Gold π-complexes have been studied largely in the past 2 decades because of their role in gold-catalyzed reactions. We report an experimental and theoretical investigation of the interaction between a wide range of unsaturated hydrocarbons (alkanes, alkynes, alkadienes, and allenes) and triphenylphosphine-gold­(I), triphenylphosphine-silver­(I), and acetonitrile-silver­(I) cations. The bond dissociation energies of these complexes were determined by mass spectrometry collision-induced dissociations and their structures were studied by density functional theory calculations and infrared photodissociation spectroscopy. The results show that with the same phosphine ligand, gold binds stronger to the π-ligands than silver and thereby activates the unsaturated bond more effectively. Ligand exchange of phosphine by acetonitrile at the silver complexes increases the binding energy as well as the activation of the π-ligands. We also show that the substitution of an unsaturated bond is more important than the bond type.

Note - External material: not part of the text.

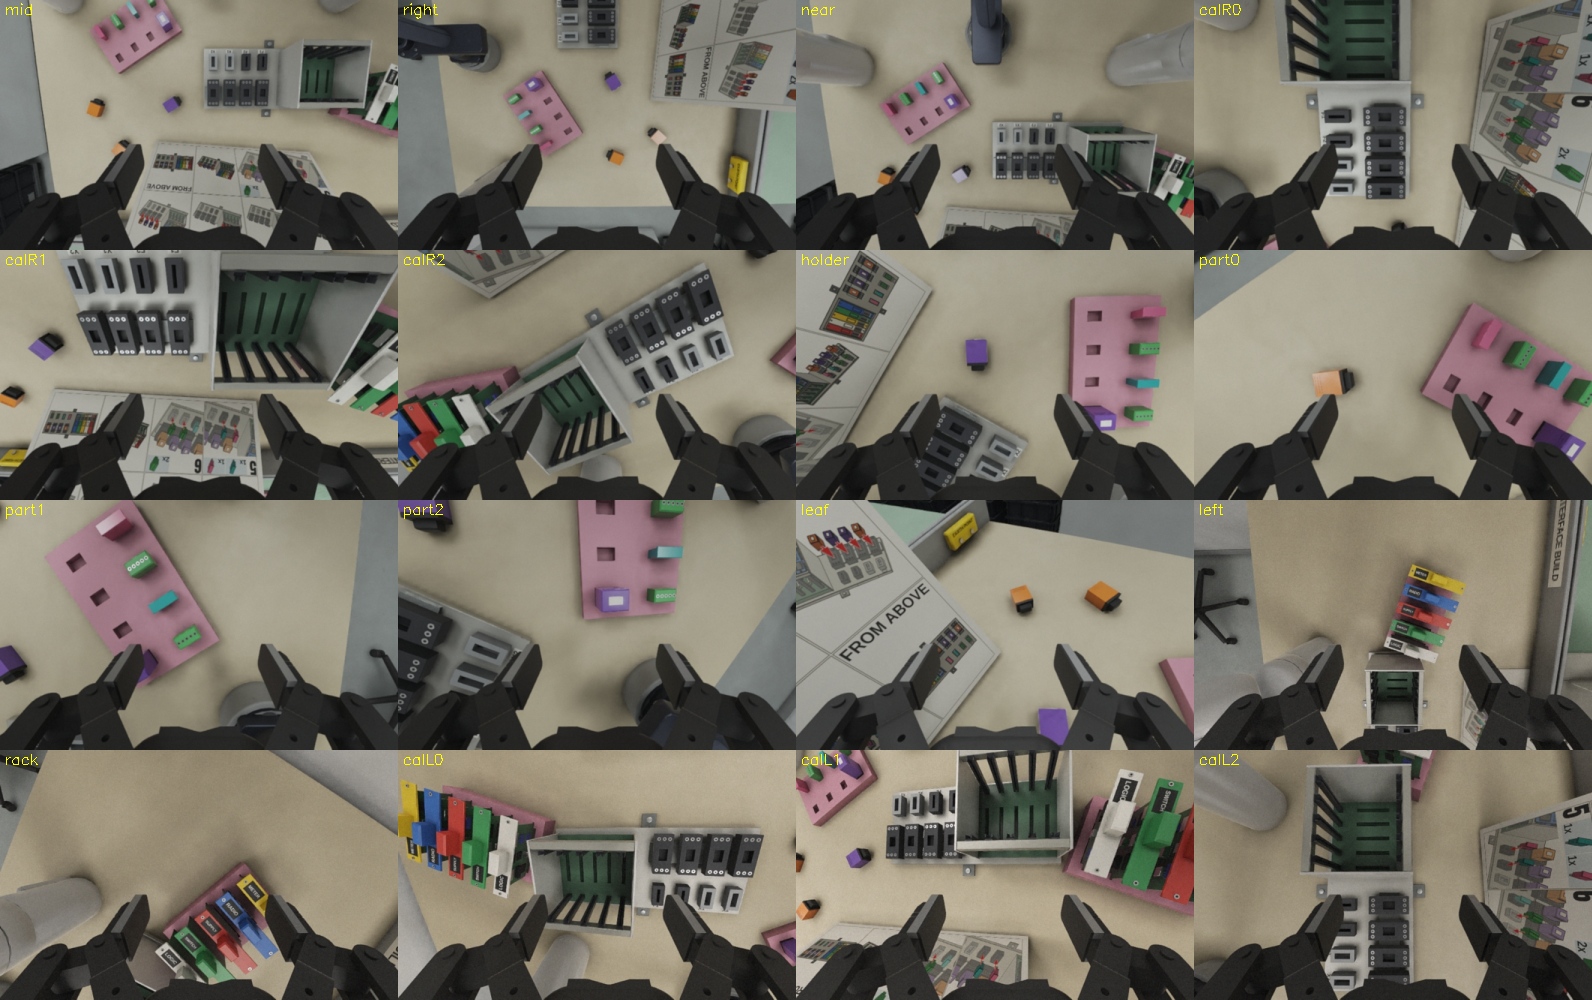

金π配合物（π-complexes）在过去二十年间得到了广泛研究，这源于其在金催化反应中的重要作用。本工作报道了一系列不饱和烃（烷烃、炔烃、二烯烃与丙二烯）与三苯基膦-金(I)、三苯基膦-银(I)及乙腈-银(I)阳离子之间相互作用的实验与理论研究。通过质谱碰撞诱导解离实验测定了此类配合物的键解离能，并借助密度泛函理论计算与红外光解离光谱对其结构进行了表征。研究结果表明，在使用相同膦配体的情况下，金与π配体的结合强度高于银，因此对不饱和键的活化效果更为显著。将银配合物中的膦配体替换为乙腈配体，可提升其结合能并增强对π配体的活化能力。本研究同时证实，不饱和键上的取代基效应相较于键型更为关键。